Hace diez días Donald Trump ofreció su primera rueda de prensa tras vencer en las elecciones a la presidencia de Estados Unidos. Fue algo memorable. La mejor crónica periodística no hace justicia a la realidad de su intervención. Resulta imprescindible escuchar el audio original para valorar en su justa medida lo que ocurrió. A punto de ser investido como el hombre más poderoso del mundo, Trump se enzarzó a gritos con varios periodistas, los insultó, se negó a contestar las preguntas más incómodas y dio unas cuantas lecciones sobre ética a los medios presentes. Fue un espectáculo portentoso, y además reincidente. Trump se comportó exactamente igual durante el largo periodo de campaña electoral, y ganó. Dicho de otro modo: este déspota insiste en su zafiedad porque a millones de votantes les encanta este trato despectivo y vejatorio hacia los periodistas.

De Trump queda poco que decir. Quizá insistir en que los periodistas en un régimen de libertades tienen la obligación de hacer precisamente las preguntas que los políticos no quieren responder, y que eso no debería suponer un acto de heroicidad. Pero más allá de la falta de espíritu democrático del personaje, cabría preguntarse por qué ese abuso de poder encuentra comprensión entre una parte tan importante del electorado. Hoy la credibilidad de los medios de comunicación, como la de los políticos o las empresas, está sometida a un escrutinio como no habían soportado nunca, porque las posibilidades de rebatir la veracidad de una información son muy superiores a las del pasado.

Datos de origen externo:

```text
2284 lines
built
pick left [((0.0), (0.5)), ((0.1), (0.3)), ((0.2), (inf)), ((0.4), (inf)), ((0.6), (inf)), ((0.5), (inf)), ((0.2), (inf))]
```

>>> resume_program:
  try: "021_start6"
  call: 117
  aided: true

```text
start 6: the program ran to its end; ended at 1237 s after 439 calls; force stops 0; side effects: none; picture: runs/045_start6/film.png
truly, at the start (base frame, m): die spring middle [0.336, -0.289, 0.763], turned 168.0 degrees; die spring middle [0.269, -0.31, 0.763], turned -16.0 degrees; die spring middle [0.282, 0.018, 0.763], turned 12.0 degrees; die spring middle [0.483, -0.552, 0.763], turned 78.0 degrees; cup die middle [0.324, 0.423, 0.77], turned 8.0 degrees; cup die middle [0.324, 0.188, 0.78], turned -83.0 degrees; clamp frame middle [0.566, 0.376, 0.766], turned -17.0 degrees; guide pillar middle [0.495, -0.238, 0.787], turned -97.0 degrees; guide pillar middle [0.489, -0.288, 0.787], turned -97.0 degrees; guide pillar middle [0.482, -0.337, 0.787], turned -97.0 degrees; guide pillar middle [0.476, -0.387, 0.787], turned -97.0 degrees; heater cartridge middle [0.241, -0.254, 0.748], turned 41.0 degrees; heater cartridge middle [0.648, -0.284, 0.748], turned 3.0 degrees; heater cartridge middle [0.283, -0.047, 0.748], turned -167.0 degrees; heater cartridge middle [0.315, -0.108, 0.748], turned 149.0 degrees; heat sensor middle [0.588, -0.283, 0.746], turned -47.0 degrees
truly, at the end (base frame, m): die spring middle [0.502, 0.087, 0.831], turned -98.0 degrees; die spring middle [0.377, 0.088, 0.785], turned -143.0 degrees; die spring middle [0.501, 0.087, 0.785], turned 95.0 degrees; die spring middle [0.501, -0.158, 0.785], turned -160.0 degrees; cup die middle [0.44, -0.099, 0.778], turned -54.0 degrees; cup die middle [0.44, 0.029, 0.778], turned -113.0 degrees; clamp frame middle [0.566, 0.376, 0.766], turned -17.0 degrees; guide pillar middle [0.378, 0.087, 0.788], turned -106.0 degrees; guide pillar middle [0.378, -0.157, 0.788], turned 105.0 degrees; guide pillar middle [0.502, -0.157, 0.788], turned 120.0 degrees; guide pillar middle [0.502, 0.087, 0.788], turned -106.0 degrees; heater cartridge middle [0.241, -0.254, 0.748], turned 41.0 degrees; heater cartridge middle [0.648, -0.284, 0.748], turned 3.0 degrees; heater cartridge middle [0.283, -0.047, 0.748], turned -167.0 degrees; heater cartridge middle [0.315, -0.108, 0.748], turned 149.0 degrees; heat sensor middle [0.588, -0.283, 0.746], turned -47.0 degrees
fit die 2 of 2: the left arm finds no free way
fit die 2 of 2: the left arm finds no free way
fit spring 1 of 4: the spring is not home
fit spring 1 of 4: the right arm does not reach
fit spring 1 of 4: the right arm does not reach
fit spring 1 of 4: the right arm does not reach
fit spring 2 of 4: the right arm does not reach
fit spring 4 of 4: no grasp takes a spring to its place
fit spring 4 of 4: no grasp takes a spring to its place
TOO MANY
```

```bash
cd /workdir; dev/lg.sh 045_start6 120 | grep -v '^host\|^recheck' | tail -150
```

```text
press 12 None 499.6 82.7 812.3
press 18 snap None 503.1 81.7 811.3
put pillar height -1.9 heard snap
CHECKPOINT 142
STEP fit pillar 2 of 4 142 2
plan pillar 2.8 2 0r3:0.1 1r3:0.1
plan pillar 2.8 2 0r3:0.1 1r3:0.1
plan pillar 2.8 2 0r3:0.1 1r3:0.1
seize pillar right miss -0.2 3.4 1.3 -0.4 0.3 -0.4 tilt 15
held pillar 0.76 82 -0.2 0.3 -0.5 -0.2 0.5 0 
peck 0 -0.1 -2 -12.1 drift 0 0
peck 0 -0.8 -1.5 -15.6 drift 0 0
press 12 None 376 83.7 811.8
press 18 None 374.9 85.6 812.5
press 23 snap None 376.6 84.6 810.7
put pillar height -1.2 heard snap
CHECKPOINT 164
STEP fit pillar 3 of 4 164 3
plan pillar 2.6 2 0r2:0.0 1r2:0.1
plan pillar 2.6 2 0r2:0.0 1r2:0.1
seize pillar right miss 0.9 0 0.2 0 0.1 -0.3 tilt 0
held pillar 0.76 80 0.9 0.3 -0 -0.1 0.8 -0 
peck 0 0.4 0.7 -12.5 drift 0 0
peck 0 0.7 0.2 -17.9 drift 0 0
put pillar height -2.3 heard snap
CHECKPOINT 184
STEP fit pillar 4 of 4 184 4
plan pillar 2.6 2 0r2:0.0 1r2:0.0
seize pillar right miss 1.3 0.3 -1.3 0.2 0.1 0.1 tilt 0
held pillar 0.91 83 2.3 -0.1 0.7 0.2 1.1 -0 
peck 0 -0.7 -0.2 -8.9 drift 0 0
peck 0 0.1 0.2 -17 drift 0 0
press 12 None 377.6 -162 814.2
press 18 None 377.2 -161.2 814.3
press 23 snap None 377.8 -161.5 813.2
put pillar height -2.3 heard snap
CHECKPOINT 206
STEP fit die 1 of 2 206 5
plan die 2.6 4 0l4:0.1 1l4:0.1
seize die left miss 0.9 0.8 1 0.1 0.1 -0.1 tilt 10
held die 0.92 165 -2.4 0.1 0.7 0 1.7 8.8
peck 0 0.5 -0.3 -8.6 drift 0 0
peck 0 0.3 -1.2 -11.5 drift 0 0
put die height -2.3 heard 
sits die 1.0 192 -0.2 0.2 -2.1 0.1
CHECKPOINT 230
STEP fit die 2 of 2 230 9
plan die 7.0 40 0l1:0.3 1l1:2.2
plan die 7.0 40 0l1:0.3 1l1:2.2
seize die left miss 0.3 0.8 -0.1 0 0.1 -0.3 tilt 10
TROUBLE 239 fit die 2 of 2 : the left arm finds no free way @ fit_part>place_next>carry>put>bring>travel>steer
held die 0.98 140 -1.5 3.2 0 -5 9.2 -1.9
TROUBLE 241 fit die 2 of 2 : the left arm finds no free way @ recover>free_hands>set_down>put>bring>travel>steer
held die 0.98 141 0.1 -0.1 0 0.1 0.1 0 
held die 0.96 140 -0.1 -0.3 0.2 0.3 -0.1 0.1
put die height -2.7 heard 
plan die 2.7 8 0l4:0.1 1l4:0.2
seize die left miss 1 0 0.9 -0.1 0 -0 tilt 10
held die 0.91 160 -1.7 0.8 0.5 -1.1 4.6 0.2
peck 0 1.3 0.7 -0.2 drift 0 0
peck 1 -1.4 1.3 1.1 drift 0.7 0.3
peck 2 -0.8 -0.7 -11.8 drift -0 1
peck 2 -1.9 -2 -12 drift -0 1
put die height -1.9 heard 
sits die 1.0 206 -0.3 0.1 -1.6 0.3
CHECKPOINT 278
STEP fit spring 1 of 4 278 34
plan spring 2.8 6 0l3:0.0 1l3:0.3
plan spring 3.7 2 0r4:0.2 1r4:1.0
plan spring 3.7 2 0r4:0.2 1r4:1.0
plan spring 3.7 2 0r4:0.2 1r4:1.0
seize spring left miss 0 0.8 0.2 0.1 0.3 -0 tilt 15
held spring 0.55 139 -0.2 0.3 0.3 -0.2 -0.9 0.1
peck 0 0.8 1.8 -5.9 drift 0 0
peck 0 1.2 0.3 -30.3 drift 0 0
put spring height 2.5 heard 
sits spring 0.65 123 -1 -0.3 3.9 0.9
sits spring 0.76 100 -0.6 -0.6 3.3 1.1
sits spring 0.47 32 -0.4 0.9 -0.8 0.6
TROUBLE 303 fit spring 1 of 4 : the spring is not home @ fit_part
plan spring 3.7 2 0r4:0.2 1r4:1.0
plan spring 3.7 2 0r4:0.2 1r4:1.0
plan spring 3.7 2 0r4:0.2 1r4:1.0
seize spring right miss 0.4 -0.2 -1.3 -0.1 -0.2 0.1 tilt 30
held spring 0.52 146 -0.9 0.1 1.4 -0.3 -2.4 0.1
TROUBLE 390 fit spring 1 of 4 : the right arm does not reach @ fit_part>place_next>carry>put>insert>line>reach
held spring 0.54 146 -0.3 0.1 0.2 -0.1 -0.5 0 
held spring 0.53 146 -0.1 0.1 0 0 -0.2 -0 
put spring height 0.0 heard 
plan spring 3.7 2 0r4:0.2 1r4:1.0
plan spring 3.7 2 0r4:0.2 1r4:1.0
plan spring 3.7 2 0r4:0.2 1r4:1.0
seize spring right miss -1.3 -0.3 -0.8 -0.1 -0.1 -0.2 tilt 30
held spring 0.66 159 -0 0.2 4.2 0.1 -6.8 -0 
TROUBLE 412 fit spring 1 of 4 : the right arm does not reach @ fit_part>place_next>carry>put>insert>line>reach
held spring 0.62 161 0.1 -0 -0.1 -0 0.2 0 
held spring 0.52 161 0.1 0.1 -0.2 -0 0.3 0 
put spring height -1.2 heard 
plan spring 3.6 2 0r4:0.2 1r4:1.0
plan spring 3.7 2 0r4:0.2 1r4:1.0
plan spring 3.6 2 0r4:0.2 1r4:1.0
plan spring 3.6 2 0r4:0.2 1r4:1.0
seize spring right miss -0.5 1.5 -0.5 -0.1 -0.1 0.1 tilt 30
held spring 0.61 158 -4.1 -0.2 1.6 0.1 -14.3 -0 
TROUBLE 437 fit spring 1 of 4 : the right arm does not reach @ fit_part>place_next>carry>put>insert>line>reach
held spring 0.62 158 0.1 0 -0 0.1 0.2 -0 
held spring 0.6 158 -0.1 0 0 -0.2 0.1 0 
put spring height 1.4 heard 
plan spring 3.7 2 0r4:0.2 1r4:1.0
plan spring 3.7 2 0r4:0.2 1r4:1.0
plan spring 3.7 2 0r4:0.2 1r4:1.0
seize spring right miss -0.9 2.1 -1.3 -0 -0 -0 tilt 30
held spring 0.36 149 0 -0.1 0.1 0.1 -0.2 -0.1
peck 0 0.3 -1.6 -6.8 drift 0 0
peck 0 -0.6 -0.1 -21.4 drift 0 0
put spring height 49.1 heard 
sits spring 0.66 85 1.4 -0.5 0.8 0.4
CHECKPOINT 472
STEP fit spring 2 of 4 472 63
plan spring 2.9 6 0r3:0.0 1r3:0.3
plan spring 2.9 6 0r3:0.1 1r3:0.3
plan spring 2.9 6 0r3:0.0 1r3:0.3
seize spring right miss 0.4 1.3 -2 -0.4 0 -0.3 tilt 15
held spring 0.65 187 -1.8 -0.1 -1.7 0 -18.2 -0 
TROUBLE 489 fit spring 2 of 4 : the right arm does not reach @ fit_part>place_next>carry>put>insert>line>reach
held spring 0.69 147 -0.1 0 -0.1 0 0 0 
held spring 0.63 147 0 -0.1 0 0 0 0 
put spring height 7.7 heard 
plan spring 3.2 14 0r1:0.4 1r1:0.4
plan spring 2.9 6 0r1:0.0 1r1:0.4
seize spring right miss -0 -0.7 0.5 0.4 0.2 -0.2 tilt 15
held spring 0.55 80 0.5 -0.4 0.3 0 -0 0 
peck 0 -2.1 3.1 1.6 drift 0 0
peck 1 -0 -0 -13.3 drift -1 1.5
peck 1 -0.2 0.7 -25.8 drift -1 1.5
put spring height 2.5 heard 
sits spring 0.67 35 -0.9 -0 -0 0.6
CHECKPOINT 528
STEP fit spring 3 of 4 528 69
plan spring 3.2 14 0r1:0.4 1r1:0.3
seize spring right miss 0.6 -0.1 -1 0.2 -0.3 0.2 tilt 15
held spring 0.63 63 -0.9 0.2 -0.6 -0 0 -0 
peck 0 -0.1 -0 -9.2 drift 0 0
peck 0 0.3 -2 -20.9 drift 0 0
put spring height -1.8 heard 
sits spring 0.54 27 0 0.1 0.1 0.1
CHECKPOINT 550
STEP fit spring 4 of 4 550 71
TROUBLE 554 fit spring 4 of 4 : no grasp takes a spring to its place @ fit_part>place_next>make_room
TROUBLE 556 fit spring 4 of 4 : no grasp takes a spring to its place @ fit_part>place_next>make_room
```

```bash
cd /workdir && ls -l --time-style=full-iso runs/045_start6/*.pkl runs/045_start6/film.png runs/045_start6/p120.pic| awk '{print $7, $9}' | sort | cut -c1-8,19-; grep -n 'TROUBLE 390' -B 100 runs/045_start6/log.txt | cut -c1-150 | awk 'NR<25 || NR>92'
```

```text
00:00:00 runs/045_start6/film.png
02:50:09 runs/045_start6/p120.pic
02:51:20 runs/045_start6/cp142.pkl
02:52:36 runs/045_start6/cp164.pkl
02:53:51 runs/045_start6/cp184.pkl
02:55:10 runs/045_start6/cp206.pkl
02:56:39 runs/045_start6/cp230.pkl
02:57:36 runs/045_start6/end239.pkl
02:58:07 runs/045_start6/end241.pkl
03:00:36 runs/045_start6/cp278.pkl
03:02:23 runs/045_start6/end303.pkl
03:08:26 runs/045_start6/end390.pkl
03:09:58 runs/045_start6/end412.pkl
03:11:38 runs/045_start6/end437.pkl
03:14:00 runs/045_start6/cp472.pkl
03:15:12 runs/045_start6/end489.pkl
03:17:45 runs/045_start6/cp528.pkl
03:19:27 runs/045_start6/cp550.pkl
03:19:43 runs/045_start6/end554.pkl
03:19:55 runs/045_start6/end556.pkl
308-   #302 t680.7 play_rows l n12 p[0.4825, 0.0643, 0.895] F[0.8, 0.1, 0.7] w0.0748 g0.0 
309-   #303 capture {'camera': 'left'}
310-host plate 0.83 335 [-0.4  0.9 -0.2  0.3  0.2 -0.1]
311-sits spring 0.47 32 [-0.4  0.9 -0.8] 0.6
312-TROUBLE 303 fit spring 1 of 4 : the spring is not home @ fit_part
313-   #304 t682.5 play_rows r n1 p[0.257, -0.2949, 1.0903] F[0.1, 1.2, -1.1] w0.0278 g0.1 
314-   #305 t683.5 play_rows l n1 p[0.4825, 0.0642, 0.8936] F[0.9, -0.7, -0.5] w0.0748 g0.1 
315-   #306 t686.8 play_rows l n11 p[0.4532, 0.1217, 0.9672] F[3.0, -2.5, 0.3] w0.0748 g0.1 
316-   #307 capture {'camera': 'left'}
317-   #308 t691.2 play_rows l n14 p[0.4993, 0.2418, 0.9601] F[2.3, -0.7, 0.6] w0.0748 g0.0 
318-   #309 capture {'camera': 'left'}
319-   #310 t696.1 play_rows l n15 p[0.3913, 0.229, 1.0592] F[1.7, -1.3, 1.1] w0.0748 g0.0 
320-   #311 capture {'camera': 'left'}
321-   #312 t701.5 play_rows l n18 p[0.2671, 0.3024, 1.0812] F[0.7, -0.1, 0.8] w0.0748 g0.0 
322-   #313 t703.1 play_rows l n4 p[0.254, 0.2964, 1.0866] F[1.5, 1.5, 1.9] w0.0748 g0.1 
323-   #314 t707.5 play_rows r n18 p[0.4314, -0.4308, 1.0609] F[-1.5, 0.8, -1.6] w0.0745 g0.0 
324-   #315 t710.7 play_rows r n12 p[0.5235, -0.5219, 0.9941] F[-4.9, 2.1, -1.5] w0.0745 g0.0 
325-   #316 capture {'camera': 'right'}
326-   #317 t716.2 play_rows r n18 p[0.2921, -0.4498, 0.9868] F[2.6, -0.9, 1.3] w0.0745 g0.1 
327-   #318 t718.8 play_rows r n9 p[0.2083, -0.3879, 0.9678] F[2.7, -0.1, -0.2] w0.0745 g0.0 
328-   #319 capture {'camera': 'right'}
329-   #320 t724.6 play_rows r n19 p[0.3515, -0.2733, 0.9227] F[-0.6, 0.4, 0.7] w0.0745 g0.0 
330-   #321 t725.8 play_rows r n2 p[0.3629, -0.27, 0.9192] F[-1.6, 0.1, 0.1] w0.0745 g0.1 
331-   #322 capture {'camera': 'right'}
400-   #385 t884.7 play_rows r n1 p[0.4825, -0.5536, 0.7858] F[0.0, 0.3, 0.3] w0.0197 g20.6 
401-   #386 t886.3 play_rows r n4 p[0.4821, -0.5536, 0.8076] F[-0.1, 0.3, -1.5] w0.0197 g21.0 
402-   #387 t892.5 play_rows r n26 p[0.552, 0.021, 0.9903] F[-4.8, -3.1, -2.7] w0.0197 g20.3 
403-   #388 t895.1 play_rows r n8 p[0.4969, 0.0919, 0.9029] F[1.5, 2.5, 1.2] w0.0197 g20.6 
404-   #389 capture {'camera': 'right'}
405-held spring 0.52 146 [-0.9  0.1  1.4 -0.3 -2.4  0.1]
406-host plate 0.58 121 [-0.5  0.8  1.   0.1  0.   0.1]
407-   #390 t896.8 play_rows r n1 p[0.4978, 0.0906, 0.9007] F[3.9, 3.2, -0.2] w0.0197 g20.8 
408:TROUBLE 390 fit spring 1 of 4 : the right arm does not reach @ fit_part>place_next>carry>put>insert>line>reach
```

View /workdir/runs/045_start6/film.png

Ello exige unos códigos de buenas prácticas en las empresas de comunicación más exigentes, y la capacidad de disculparse cuando se comete un error sin hacer de ello un drama o una cuestión de honor. Pero nada de esto será suficiente si no preexiste una actitud moral del periodista frente a su profesión, y una capacidad para separar las manzanas sanas, la mayoría, de las podridas, que contaminan toda la caja y dan alas a estrategias tan peligrosas como la de Trump.